Question. Assertion : Restriction enzymes cut the strand of DNA to produce sticky ends.
Reason : Stickiness of the ends facilitates the action of the enzyme DNA polymerase.
Answer. C
Question. Assertion : “DNA finger printing” has become a powerful tool to establish paternity and identity of criminals in rape and assault cases.
Reason : Trace evidences such as hairs, saliva and dried semen are adequate for DNA analysis.
Answer. A
Question. Assertion : In recombinant DNA technology, human genes are often transferred into bacteria (prokaryotes) or yeast (eukaryote). .
Reason : Both bacteria and yeast multiply very fast to form huge population, which express the desired gene.
Answer.

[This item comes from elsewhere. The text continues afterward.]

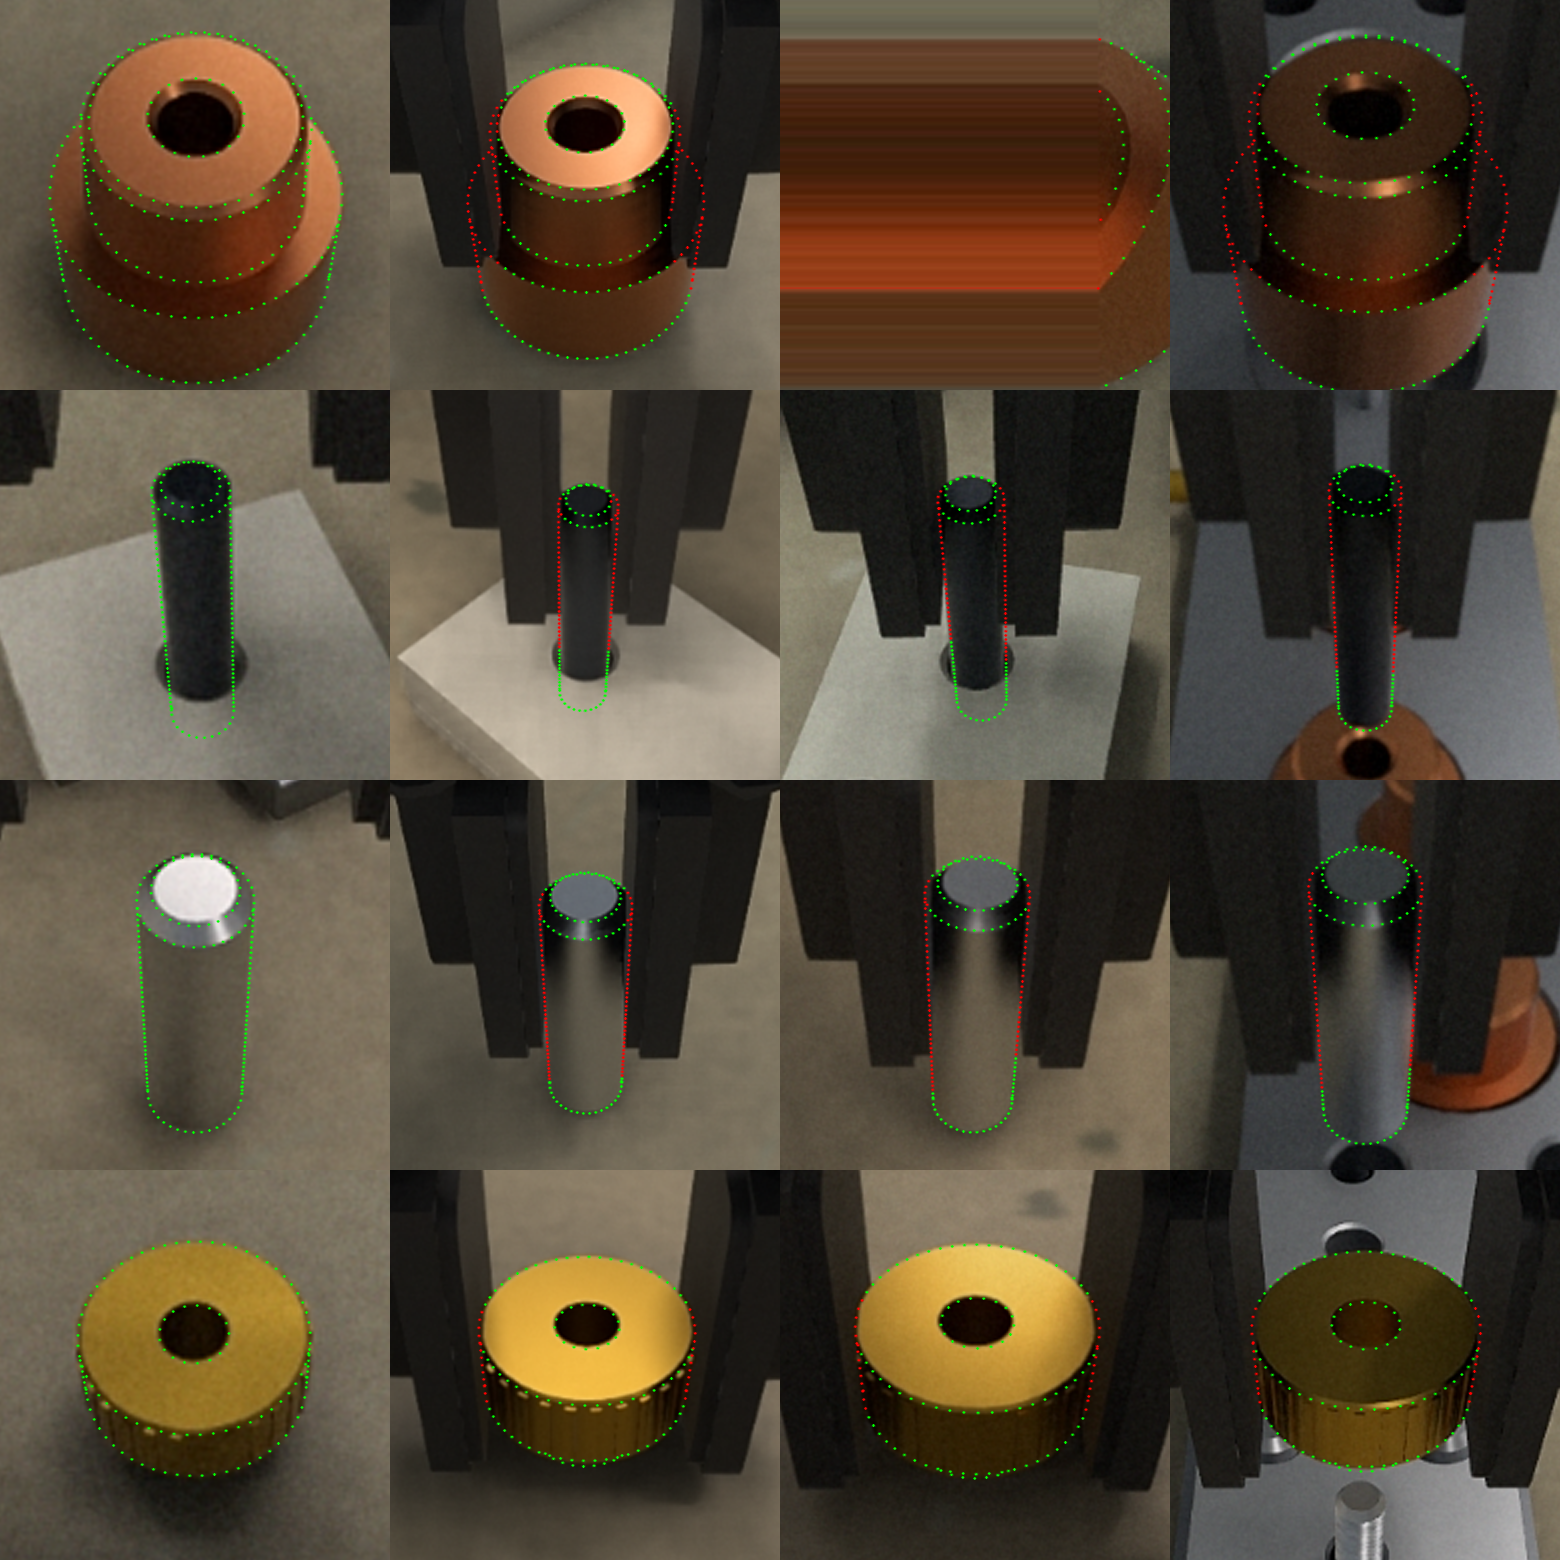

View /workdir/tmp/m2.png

A
Question. Assertion : Insertion of recombinant DNA within the coding sequence of β-galactosidase results in colourless colonies.
Reason : Presence of insert results in inactivation of enzyme β-galactosidase known as insertional inactivation.
Answer. A
Very Short Answer Type Questions:
Question. Name the enzyme used to cut DNA?

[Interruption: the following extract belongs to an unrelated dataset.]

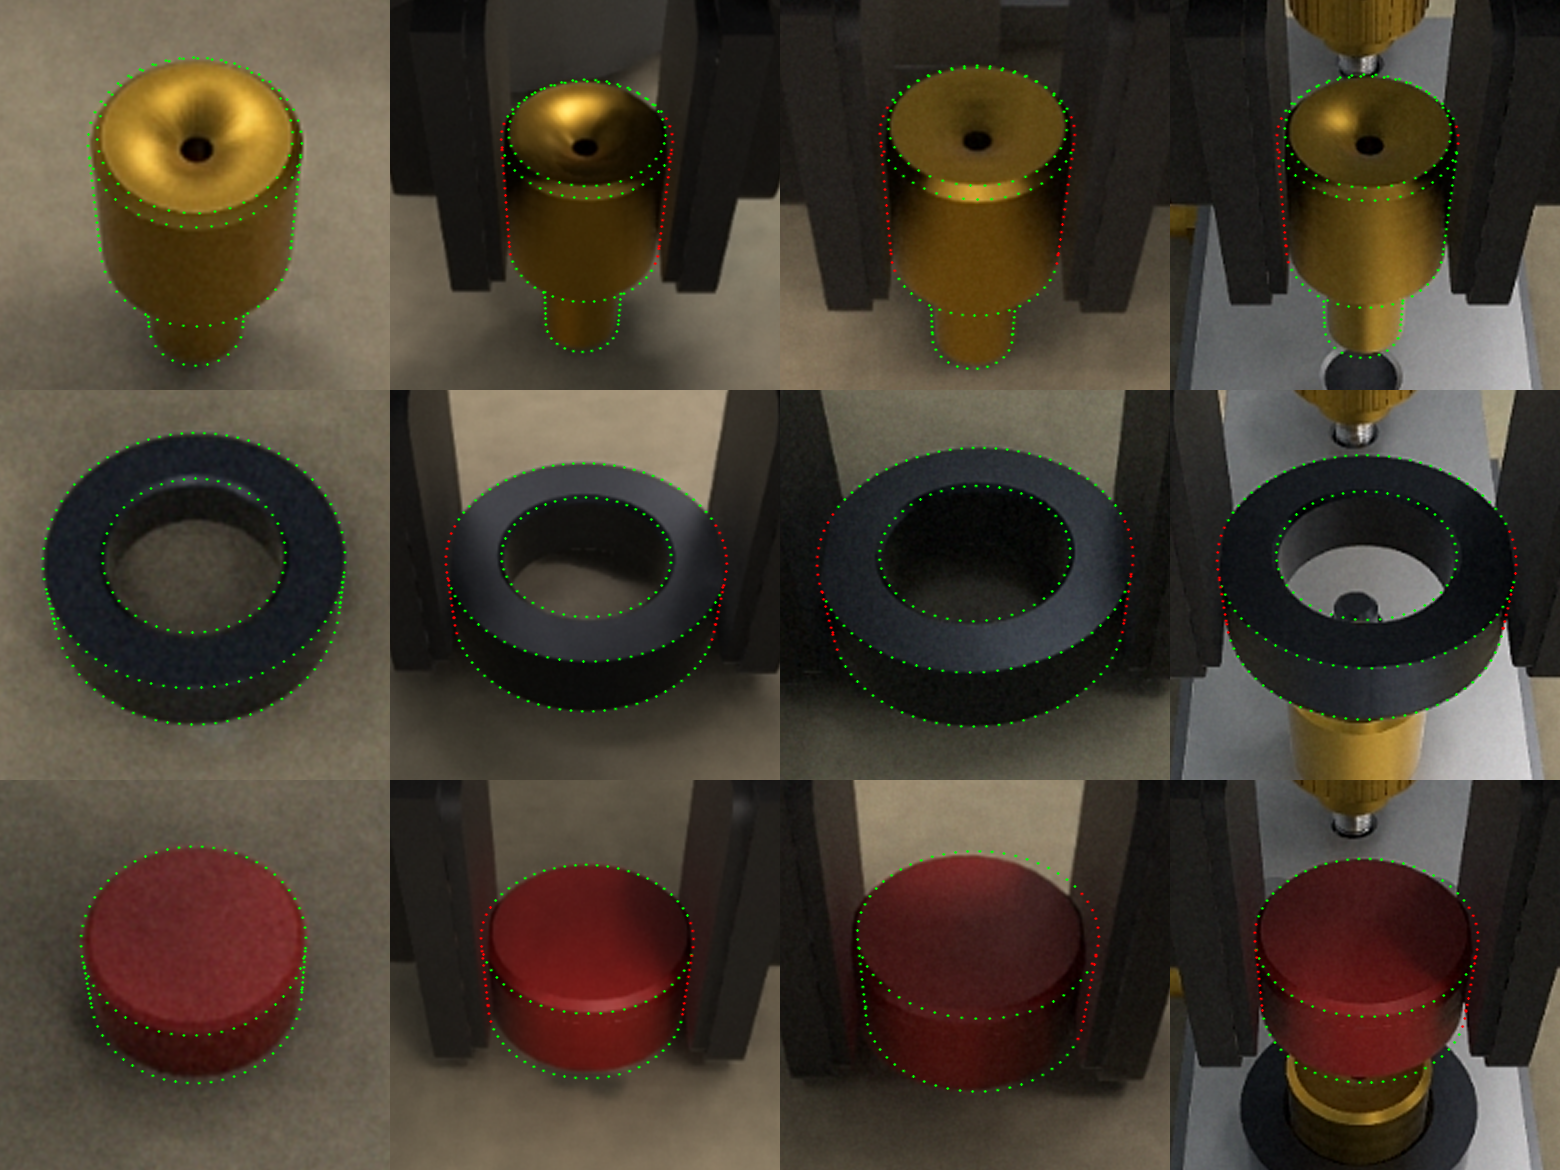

Answer: restriction enzymes,
Question. Give the full form of PCR. Who developed it?
Answer: PCR is a polymerase chain reaction. It was developed by Kary Mullis in 1985.
Question. Why is the enzyme cellulase needed for isolating genetic material from plant cells and not from animal cells?

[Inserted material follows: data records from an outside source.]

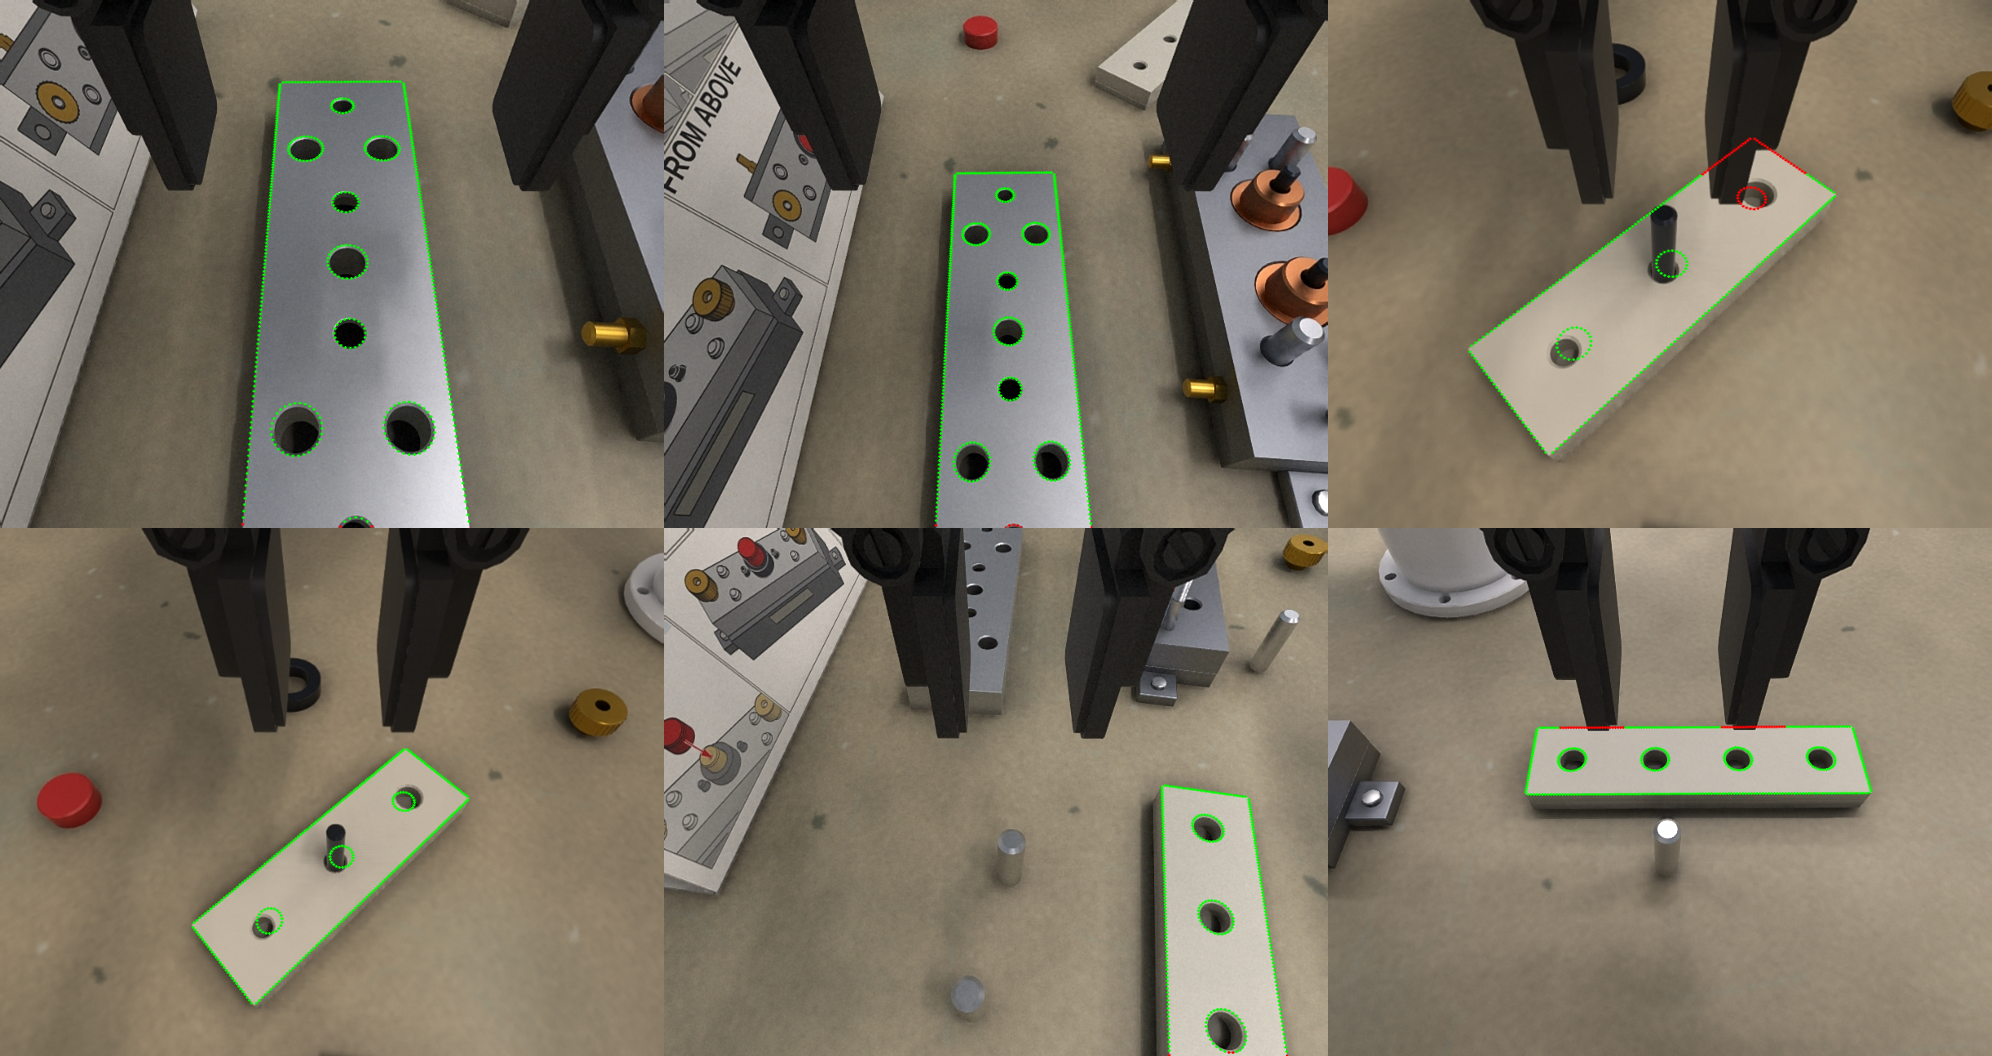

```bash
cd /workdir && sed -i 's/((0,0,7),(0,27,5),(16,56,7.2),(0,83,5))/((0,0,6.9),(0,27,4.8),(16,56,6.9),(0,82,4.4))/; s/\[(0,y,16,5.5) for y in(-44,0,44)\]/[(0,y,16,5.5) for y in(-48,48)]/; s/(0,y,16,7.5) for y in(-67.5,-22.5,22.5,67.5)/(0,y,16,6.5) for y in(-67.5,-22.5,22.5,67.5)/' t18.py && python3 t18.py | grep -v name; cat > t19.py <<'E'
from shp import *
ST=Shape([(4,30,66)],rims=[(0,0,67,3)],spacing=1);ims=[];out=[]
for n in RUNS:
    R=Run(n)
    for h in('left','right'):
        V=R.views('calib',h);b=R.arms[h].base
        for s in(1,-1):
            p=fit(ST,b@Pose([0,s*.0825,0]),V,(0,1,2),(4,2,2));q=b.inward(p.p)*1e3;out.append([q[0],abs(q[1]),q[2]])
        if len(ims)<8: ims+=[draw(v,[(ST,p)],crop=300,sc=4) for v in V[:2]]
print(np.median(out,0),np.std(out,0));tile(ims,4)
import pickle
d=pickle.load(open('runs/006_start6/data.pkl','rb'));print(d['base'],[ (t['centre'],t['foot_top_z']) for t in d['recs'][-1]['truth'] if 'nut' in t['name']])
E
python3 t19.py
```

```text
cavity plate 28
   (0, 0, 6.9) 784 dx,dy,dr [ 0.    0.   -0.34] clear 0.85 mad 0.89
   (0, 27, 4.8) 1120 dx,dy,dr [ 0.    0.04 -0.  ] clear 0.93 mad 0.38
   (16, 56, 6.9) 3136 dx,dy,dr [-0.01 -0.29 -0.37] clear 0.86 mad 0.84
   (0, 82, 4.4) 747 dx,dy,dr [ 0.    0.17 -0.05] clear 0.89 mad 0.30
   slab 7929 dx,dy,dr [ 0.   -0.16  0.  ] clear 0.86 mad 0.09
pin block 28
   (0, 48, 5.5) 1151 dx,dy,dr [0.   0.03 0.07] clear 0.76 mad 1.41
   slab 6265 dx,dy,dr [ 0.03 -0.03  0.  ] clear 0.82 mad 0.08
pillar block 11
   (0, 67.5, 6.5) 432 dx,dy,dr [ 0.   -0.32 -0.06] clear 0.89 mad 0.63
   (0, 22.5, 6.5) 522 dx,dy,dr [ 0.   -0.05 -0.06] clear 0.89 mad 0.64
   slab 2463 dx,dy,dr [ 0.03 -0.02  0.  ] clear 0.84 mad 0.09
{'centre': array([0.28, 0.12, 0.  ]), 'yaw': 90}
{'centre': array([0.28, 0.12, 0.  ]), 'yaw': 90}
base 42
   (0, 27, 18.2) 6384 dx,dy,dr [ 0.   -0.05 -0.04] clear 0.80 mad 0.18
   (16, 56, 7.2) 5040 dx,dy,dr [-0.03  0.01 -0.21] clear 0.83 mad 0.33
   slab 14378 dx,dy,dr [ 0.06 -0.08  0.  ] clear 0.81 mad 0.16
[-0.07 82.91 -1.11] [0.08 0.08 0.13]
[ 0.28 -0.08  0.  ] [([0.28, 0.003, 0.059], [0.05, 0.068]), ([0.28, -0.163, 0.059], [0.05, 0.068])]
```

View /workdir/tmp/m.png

Answer: The enzyme cellulase breaks down cellulose which is present in cell walls of plants but absent in animal cells.
Question. Name the first plasmid used as vector.
Answer: pBR322.
Question. Name the bacterium that yields thermostable DNA polymerase.
Answer: The thermostable DNA polymerase can be produced with the help of a bacterium which is named Thermus aquaticus.
Question. What is the role of Ori for cloning vector?
Answer: Ori: It is a genetic sequence that acts as the initiation site for replication of DNA. Any fragment of DNA, when linked to the ori region, can be initiated to replicate.
Question. Name the source organism from which Ti plasmid is isolated. Explain the use of this plasmid in biotechnology.
Answer: (i)Agrobacterium tumefaciens
(ii)The desired gene or segment of DNA can be ligated to this plasmid, and it is then used as a vector to introduce gene into the host plant.
Question. Name the technique used for amplification of DNA?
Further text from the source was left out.